Whisper a message standing at a particular position in front of one of the discs. The listener, standing in front of the other disc very clearly hears the whisper while no one standing in the path of the two discs can hear the sound.
The effect is produced by two factors – the geometry of the discs and the position where the speaker and the listener stand. The Discs are parabolic in shape. The jump of a frog along jumper, springboard diver and pole-vaulter as well as the motion of a discuss, a shot put and a javelin are parabolic. Several comets are known to move in parabolic orbits. Just as we describe a circle with a fixed point, namely its centre, a fixed point known as focus also describes a parabola. The focus lies in front lies in front of the parabolic curve. In this exhibit the position of the speaker as well as the listener is the focus of the parabolic discs. One of the properties of the focus of the parabolic surface as applied to sound is that the waves emanating at the focus and incident on the surface are reflected and rendered parallel. The reflected waves strike the parabolic surface at the other end and converge at the focus. Since sound waves converge, their intensity is maximum there. This is similar to burning a piece of paper in sunlight with the help of a converging (convex) lens, where the lens collects the parallel beam of sunlight and converges them to a point. At that print, the intensity of light is high.
Parabolic surface, because of this property to bring waves to a focus, thereby increasing the intensity of the waves, find a number of applications. The dish antenna we see with the cable operator is one such. The radio waves transmitted by the various channels are collected by the dish antenna. The receiver is placed at the focus of the antenna. The radio signals received are amplified and transmitted to our houses through cables.
Parabolic surfaces help the astronomers immensely. It is common knowledge that telescopes are used to study the celestial objects like the planets, stars and galaxies.

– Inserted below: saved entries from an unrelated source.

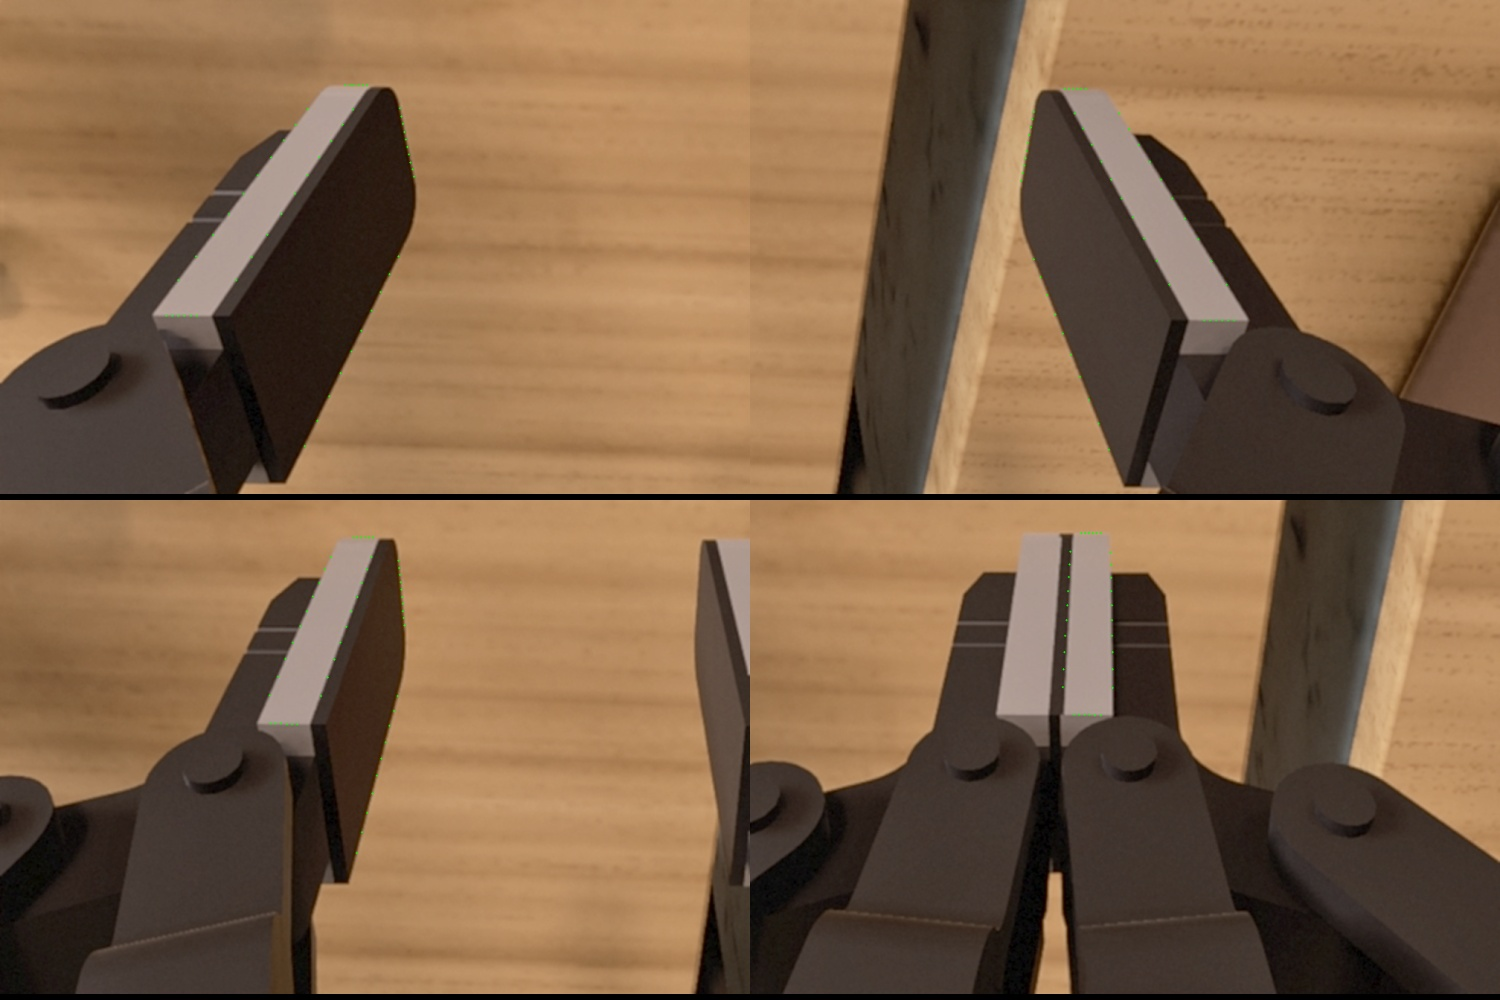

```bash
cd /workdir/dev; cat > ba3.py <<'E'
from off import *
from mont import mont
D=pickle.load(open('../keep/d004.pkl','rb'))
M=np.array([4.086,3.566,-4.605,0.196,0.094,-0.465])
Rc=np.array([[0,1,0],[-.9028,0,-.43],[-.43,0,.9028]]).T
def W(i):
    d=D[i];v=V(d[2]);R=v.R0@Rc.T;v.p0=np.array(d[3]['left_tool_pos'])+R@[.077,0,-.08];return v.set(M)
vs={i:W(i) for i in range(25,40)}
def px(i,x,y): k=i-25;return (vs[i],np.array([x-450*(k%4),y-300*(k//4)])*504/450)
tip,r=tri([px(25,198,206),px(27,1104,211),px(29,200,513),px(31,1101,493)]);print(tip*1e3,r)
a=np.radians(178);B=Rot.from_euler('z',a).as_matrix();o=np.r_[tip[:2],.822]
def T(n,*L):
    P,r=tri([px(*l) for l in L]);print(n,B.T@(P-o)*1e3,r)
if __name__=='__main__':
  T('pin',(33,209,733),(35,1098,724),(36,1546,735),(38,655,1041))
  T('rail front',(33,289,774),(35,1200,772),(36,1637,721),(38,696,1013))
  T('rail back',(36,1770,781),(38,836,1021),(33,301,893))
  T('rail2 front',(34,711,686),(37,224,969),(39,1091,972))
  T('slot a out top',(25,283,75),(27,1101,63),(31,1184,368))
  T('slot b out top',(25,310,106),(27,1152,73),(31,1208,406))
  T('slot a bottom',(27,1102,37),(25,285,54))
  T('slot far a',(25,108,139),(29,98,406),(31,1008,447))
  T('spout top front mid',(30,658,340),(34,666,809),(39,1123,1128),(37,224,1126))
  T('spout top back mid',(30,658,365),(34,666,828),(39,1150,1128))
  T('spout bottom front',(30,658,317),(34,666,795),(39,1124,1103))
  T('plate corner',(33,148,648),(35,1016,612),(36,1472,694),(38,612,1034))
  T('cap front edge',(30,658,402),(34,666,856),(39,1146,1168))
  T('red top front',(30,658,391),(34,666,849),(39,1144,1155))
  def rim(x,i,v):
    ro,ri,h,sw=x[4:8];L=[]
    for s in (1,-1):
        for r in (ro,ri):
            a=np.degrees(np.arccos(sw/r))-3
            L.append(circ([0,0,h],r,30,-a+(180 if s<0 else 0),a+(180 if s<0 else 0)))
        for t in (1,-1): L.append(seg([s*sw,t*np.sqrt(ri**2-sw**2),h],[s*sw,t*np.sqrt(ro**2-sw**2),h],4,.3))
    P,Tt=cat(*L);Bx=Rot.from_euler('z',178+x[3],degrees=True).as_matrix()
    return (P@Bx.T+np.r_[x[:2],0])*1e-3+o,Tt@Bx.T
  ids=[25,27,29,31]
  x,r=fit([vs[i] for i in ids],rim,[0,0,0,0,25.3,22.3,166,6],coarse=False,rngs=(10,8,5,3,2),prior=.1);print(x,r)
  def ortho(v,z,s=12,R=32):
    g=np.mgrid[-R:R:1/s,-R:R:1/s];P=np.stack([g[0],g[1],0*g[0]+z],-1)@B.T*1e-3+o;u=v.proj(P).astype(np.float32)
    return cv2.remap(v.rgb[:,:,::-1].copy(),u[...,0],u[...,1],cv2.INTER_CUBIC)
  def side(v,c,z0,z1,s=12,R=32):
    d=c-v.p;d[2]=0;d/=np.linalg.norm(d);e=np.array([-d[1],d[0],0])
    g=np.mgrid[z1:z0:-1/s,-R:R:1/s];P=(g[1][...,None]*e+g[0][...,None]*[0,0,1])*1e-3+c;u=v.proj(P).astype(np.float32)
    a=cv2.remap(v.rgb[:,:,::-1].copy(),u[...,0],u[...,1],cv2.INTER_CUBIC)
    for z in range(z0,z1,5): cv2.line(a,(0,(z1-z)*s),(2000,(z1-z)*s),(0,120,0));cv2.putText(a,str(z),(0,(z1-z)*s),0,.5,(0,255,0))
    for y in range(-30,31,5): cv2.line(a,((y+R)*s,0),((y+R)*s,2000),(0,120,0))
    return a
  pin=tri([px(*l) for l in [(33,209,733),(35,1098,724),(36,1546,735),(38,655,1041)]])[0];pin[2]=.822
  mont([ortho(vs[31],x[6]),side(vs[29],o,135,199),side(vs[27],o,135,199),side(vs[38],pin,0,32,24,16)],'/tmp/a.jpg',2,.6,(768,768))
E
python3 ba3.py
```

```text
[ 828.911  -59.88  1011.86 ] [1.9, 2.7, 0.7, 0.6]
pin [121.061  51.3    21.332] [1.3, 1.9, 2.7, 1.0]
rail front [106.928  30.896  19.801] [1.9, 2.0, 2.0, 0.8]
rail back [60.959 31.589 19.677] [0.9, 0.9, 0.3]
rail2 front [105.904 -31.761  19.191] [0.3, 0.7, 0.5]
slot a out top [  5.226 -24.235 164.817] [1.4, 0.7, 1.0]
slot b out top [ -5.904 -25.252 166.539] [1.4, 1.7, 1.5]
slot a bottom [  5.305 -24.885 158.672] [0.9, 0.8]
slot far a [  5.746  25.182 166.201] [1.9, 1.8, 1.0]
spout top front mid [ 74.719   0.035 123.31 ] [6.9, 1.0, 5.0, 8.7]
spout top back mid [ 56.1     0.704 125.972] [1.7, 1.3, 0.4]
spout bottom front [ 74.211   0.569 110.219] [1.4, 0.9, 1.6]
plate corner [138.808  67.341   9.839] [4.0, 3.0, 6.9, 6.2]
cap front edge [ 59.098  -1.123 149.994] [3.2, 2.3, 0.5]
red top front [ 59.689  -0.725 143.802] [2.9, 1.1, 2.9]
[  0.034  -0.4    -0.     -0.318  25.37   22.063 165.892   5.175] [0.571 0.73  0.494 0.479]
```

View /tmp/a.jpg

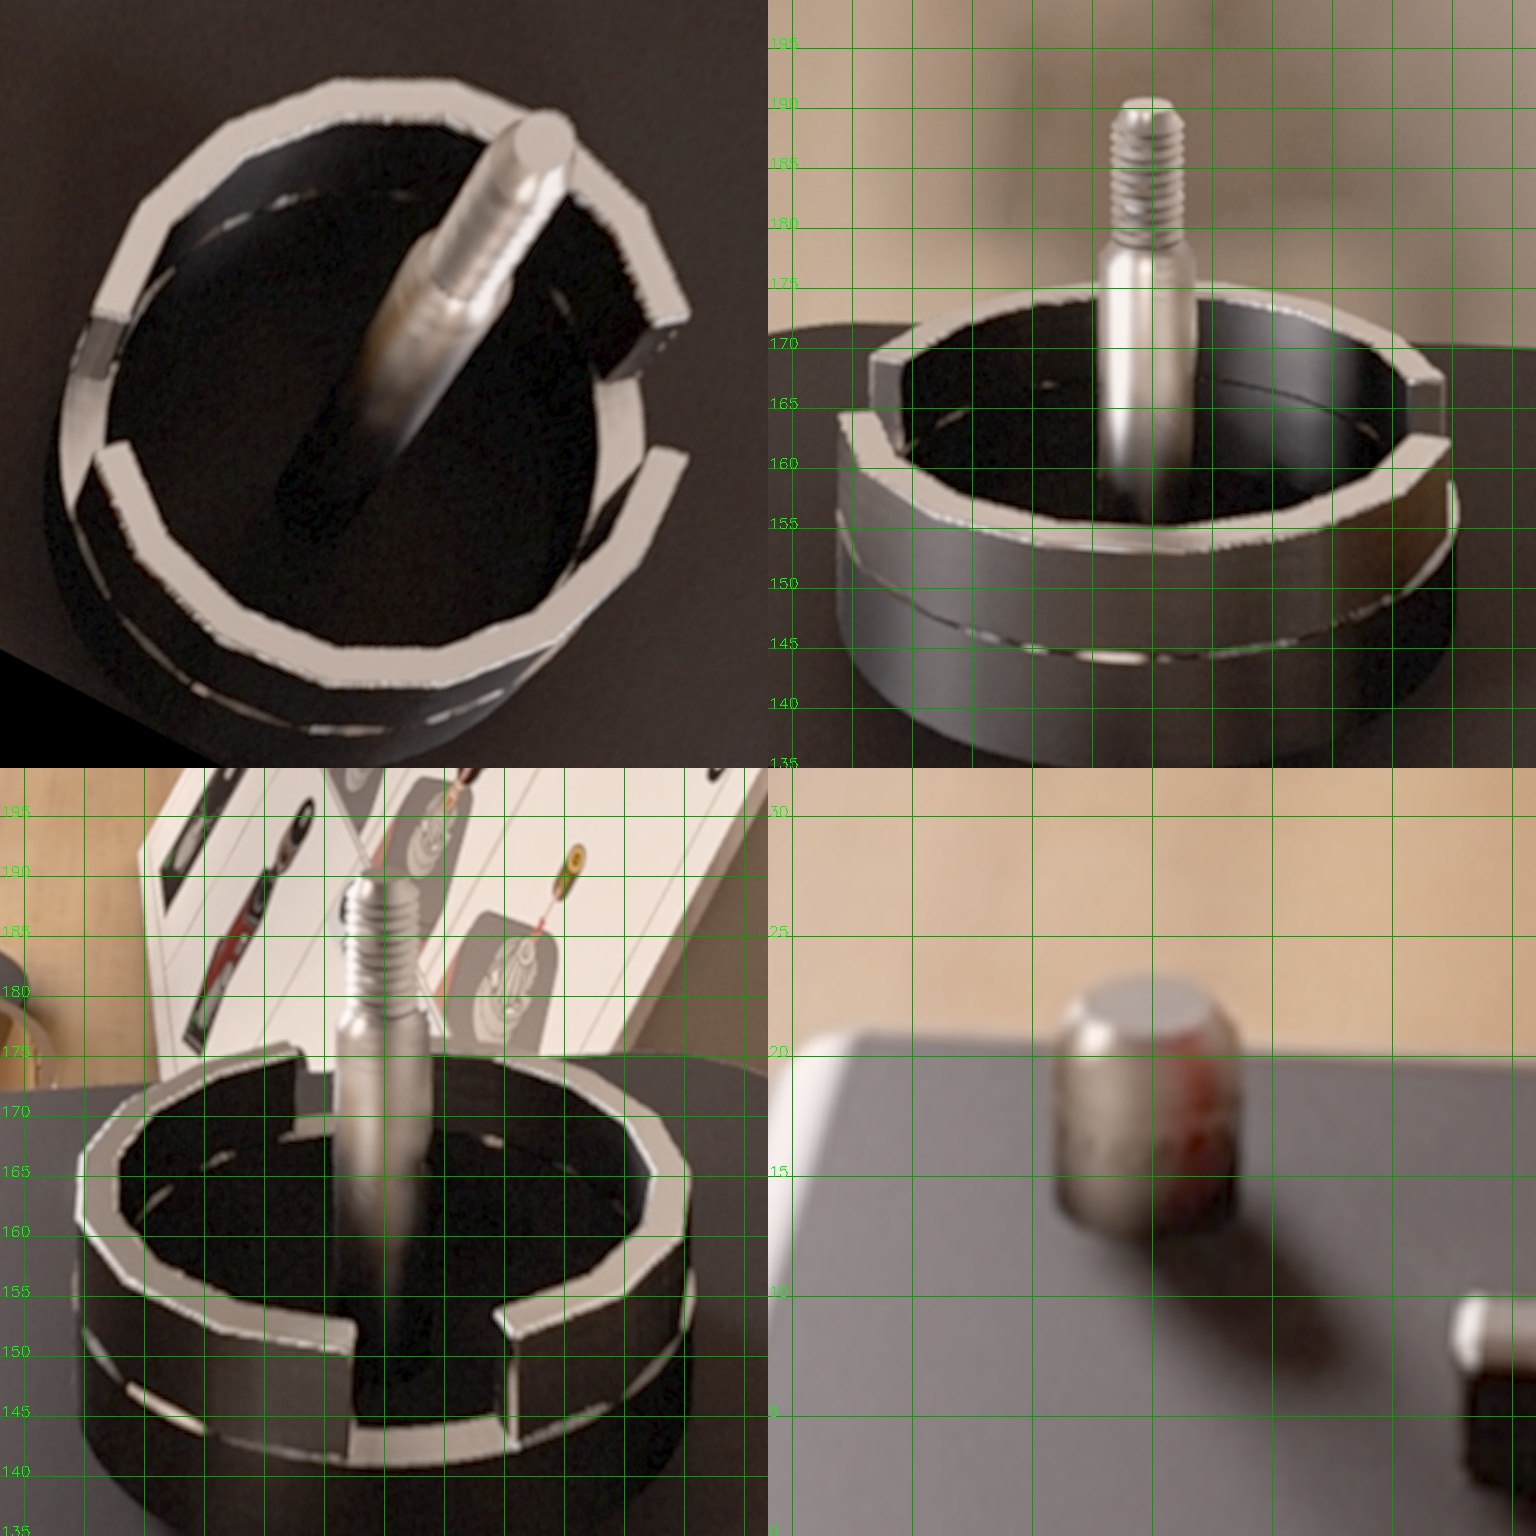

The primary aim of such telescopes is not magnifying the object but to gather more light for accurate analysis. It is the study of light from those objects that ultimately leads to have a glimpse of the dynamic processes that punctuate their very existence. Many large telescopes, including the one at Vainu Bappu Observatory in Tamilnadu, have parabolic shapes to enhance their light gathering capacity.
Then, there are celestial objects that emit less energetic radio waves that our eyes are insensitive to. The parabolic antenna, like the ones used by the cable operators, sense the radio signals from objects located even beyond the realms of our galaxy, the Milky Way. An analysis of the radio waves provides additional information about the object hitherto not known through studying visible light alone. One advantage with radio telescope is that, one does not need highly polished surface that an optical telescope demands. Since the radio waves have longer wavelengths, even a parabolic mesh is akin to a mirror.